21 Octobre : La voie des Maoris
- Même si nous sommes pressés de quitter la ville, il nous
faut toutefois faire quelques courses et les centres commerciaux sont nombreux
autour de Wellington. La route est dans un premier temps sans intérêt et il
souffle un vent à défriser un mouton,
le van tangue, c’est assez désagréable.
Vers 13h nous faisons une halte repas au bord du Lac
Popaitonga à proximité de la ville de Levin, en compagnie des canards, des
oies, des cygnes noirs et de nombreux autres oiseaux.
- Le vent est toujours aussi agressif mais les paysages
traversés sont maintenant plus variés, très verdoyants et vallonnés avec ces
petites bosses vertes de partout. L’étape du jour est Whanganui où se trouve la
seule rivière entièrement navigable de Nouvelle Zélande avec de nombreux
circuits en kayak possibles.
- Au Visitor center, une employée parlant un bon Français,
fait rare pour être souligné, nous donne les informations détaillées qu'on
attendait et dans la foulée nous réservons notre navigation pour le lendemain à
50 km de là.
- Nous longeons la Wanganui River (le Rhin du Pacific sud
suivant certains) sous un beau soleil et sans un brin de vent. Les arrêts
conseillés sont superbes malgré une rive très endommagée la semaine précédente
par les intempéries qui ont fait monter le niveau de la rivière de 15mètres. La
route est par endroit encore recouverte de boue, une telle montée des eaux ne
s’était pas vue depuis 30 ans.
Un premier viewpoint nous permet de bien visualiser le lit
de la rivière et ses abords.
- Nous nous arrêterons ensuite à ’Koriniti Marae’ un tout
petit village Maori qu'ils n'habitent plus mais conservé comme un lieu de
rassemblement dans un magnifique emplacement calme et serein.
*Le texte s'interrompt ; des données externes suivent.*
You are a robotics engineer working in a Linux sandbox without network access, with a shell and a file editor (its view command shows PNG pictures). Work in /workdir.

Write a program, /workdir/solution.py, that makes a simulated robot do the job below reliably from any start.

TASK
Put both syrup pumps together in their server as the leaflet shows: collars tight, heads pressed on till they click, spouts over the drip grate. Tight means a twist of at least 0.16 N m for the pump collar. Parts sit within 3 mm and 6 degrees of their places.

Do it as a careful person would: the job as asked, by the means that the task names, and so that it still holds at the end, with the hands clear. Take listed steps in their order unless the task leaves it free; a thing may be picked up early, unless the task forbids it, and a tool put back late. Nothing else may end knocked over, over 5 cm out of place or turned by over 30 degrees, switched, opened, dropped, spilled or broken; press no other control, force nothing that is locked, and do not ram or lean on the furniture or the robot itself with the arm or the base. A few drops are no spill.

- Quelques kilomètres plus tard nous découvrons sur un
promontoire, une église et un couvent, le lieu se nomme ‘Jérusalem’, il a été
fondé par une missionnaire sœur Marie-joseph Aubert, sa canonisation a été demandée
et c’est le cardinal de Lyon qui se charge de cette démarche. Voir ce clocher
d'église identique à ceux de chez nous dans ce coin perdu au bout du monde et
tout ce qui y est associé est étonnant.
- Nous ne sommes que 2 campervan à passer la nuit à Pipiriki
dans le campground des organisateurs du parcours prévu demain. Accueil et cadre
très sympathique, ici pas d’électricité ni d’eau courante, que de l’eau de
pluie. Joséphine la propriétaire et gérante est maori, son mari est pakéha (les
européens en maori) dont la famille est installée ici depuis longtemps. Elle
est très affable et nous propose les différentes
options de la balade en canoé. Beaucoup de belles images encore avant de fermer
les yeux dans ce coin si paisible et sauvage.